Only three weeks until I can jump back into running!
I began preparations yesterday. I took Winston for a walk for the first time this year. Ha...that sounds like a long time. But, we're only 21 days into it. My plan is to slowly start introducing the ol' ankle to more 'activity'. Because every time I do something different, it swells up and hates me. So, I'd rather start making it angry now so that when I do start running, it won't be so bad.
It was only 10* outside, but I really just wanted to get out, put on my running shoes and soak up a little vitamin D. I've been out of the game for too long, because I forgot my phone so I could listen to some tunes and take pictures. Who am I?

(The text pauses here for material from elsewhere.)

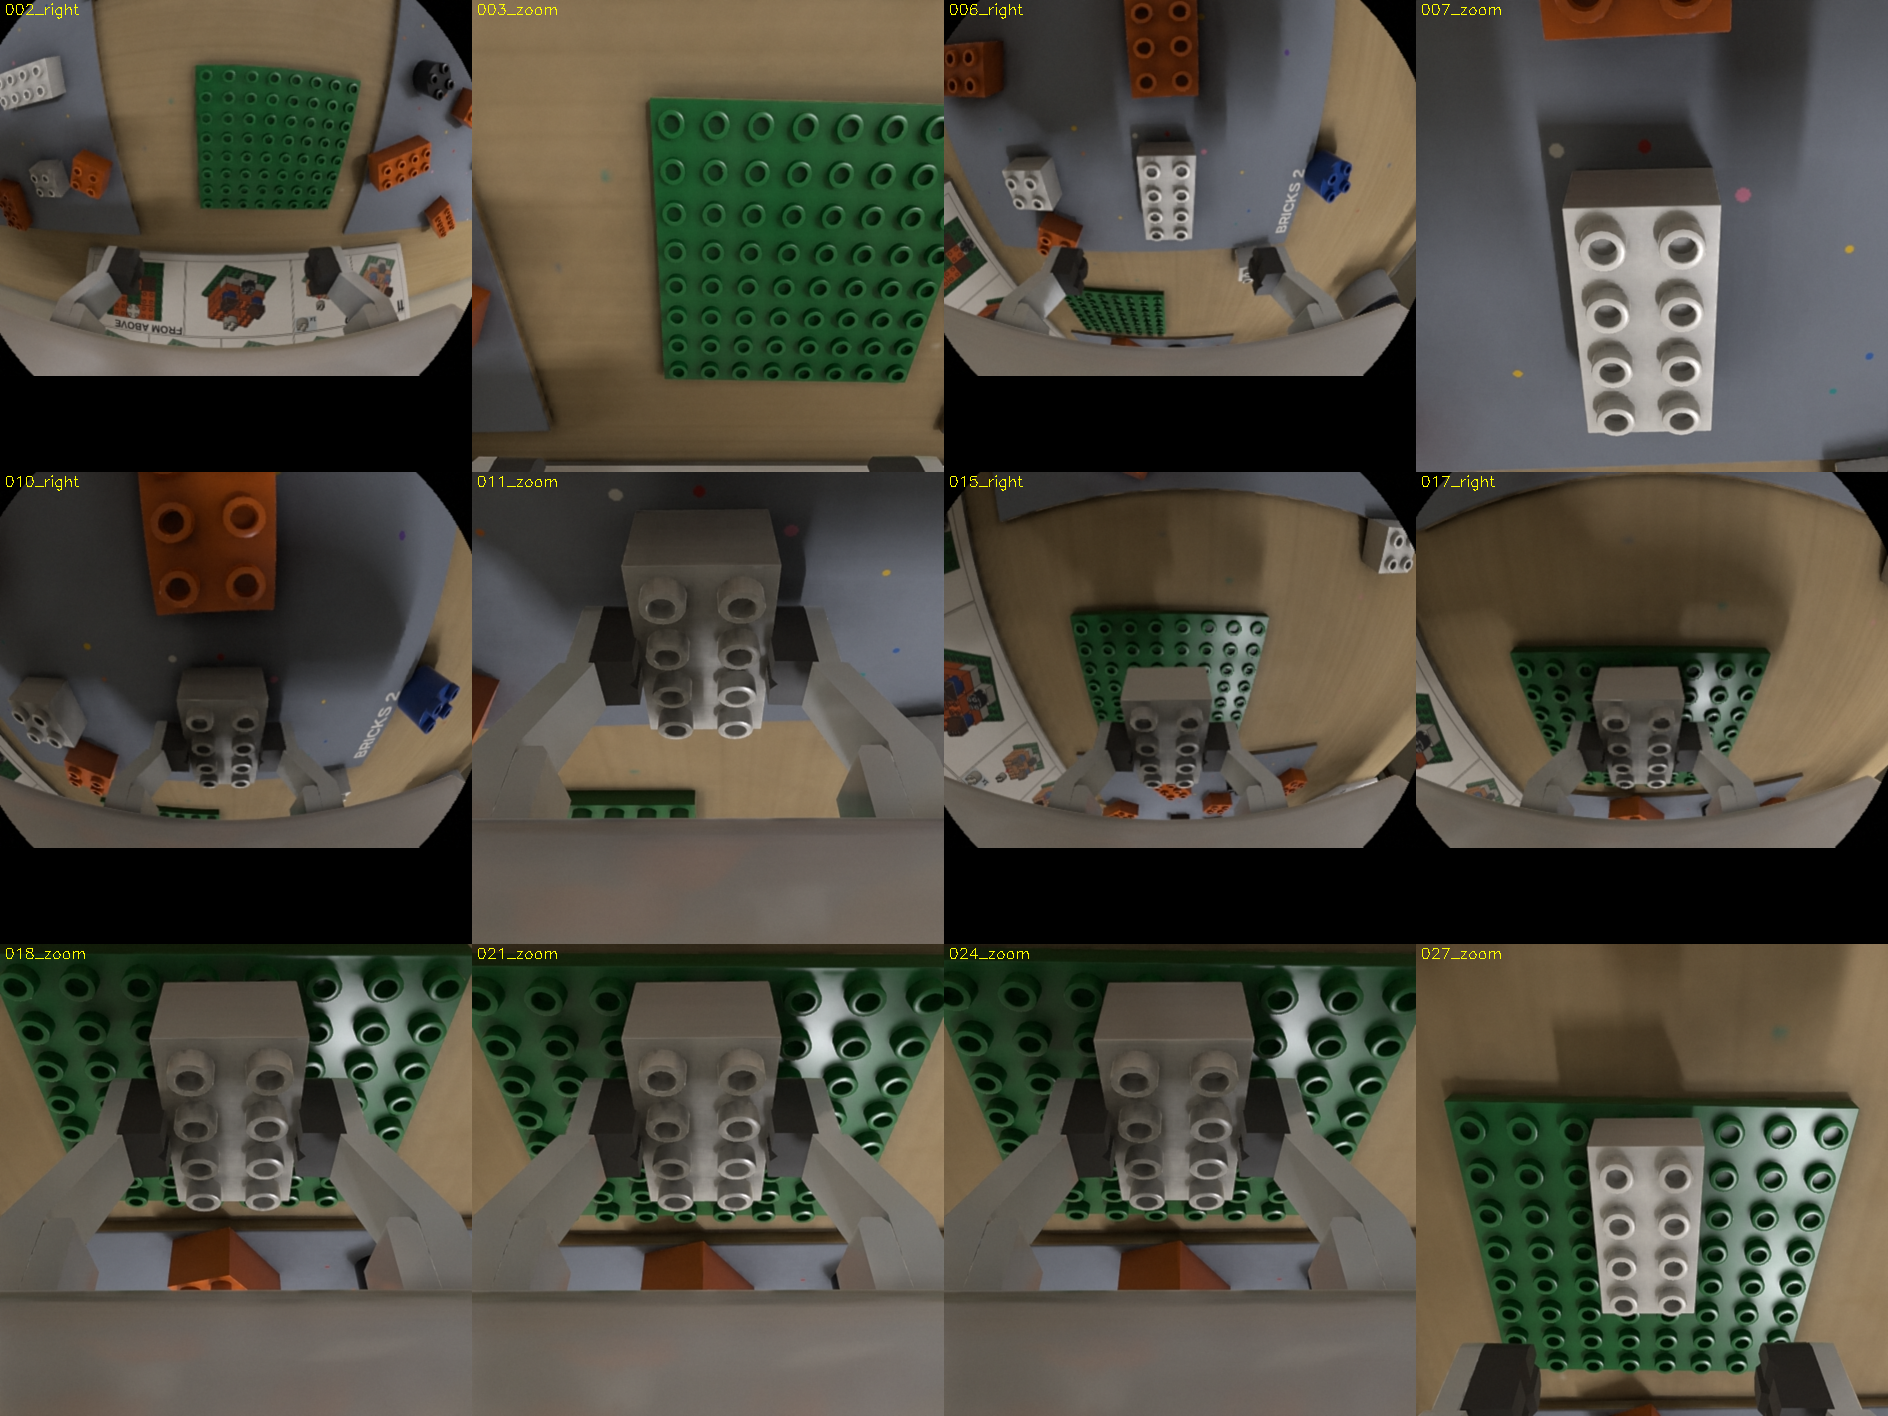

Nonetheless, it was SO nice just to get out. Winter has been a cold-hearted bitch these days, so getting outside just hasn't been an option. Winston was grateful, I'm sure. But, he seemed a little confused about our pace though. He kept on giving me a lot of backwards glances like:
In other news, I have been reading The Ultimate Beginners Running Guide: The Key to Running Inspired by Ryan Robert. I'm already halfway through, so I will have a review coming soon. I'm secretly happy Ryan contacted me, you know, because I've been out of the game. So technically, I am a 'beginner' all over again. Good timing, right?
I've also been trying to get my eating back on track. I've put on a few pounds since surgery, which I expected. Not exercising at all for over two months, and eating like a maniac over the holidays....bound to happen. I'm ok with it. I like a bit of a challenge.
Notice a theme here? Not planned, I swear.
Lastly, my child.
She needs to be given an award or something. For the world's best fake crier. I am probably the most unemotional woman ever. My child? Cries if I go into the bathroom without her. If her toy doesn't work the way she wants it to. If her oranges have a little bit of the 'white stuff' on them. Everything is a dilemma with this kid.
Lord Almighty, this is probably going to be my lot in life. Learning how to be empathetic to such an emotional little being. Don't get me wrong though, when she is crying about the oranges, I usually just tell her to suck it up. Because, really, she's got to toughen up at some point.